Dans la vision multicentrique : L’interdépendance des êtres vivants au sein des écosystèmes est reconnue. Cette vision repose sur la maturité des individus, leur capacité de dialogue, de compréhension des tous les autres, y compris des non humains. On pourrait dire que c'est une forme d'individualisme de type écocentrique en opposition au mode égocentrique de l'anthopocentrsme. Comme dans l'écocentrisme les humains sont à égalité avec les non humains, égaux dans une destinée commune sur laquelle ils ont collectivement une emprise si ils agissent en symbiose pour améliorer leurs conditions de vie sur terre.
Le multicentrisme est la seule approche qui ne sépare pas l'humain de la nature, ce qui est mit en lumière c'est le partenariat que l’humain peut imaginer avec la nature, dans une idée de co évolution.
Le partenariat associe l’humanité et la nature dans une relation réciproque.

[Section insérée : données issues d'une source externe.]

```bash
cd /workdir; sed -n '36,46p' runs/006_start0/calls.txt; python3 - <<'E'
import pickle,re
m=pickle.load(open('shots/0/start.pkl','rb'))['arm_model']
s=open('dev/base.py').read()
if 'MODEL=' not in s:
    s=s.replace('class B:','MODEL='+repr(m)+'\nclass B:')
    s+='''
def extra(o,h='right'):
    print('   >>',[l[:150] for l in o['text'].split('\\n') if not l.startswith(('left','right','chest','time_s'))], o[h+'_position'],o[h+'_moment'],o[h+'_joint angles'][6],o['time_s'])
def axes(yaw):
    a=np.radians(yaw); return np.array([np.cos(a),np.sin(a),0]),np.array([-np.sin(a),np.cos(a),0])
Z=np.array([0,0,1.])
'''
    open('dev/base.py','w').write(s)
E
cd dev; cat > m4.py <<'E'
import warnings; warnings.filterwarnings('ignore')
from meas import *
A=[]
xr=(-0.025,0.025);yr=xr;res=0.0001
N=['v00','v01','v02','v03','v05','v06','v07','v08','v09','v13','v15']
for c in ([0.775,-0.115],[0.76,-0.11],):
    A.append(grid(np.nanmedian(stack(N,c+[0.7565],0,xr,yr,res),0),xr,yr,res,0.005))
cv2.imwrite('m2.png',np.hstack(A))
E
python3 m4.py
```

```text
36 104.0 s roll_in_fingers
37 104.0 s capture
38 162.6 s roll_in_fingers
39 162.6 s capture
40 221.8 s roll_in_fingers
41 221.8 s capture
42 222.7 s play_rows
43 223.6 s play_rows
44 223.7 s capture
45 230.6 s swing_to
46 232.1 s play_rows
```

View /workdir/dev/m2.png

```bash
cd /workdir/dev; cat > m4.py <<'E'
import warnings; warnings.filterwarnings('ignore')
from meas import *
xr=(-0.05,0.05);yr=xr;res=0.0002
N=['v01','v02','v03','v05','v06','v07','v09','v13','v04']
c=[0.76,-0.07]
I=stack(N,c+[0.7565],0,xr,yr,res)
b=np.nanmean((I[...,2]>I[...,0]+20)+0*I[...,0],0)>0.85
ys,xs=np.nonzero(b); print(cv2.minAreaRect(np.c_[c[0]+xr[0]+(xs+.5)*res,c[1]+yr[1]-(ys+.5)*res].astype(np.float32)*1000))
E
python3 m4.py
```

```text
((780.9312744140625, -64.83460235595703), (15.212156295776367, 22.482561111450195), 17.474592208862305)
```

Edgar Morin utilise l’image du co-pilote : « L’humain doit cesser de se concevoir comme maître et même berger de la nature. (…) il ne peut être le seul pilote. Il doit devenir le copilote de la nature qui elle-même doit devenir son copilote ». La mise en mots de ce partenariat appartient à l’espèce humaine parce qu’elle est la seule à être capable de participer à l’évolution de manière consciente ou délibérée, grâce au langage et aux idées. Le multicentrisme, est une écologie profonde qui remet l'humain, en pleine conscience de ses responsabilités, acteur de la destinée des êtres vivants sur terre, au même titre que les autres.
L'imaginaire de la régénération se déploie dans la relation multicentrique.
L'humain peut assister les efforts de la nature à se régénérer. La régénération porte en elle la réparation, la force inhérente de la vie et la possibilité d’imaginer l’avenir. Régénérer c’est restaurer, c’est renaître, c’est réinventer.
La question du vivant conduit à la remise en cause de notre architecture mentale dans tous les domaines, la politique, les sciences, la culture, les affectes, l’économie, l’organisation sociale, la métaphysique. Ce travail est d’ordre culturel au sens qu’il s’agit de refonder une façon d’être au monde.
S’il faut résumer, ce bouleversement de notre pensée est que nous avons (re)pris conscience que nous sommes vivants parmi les vivants et que nous allons donc co évoluer sur terre.
Explorer les imaginaires en repensant notre rapport à soi, aux autres et au vivant, c'est l'objet de la fresque des imaginaires.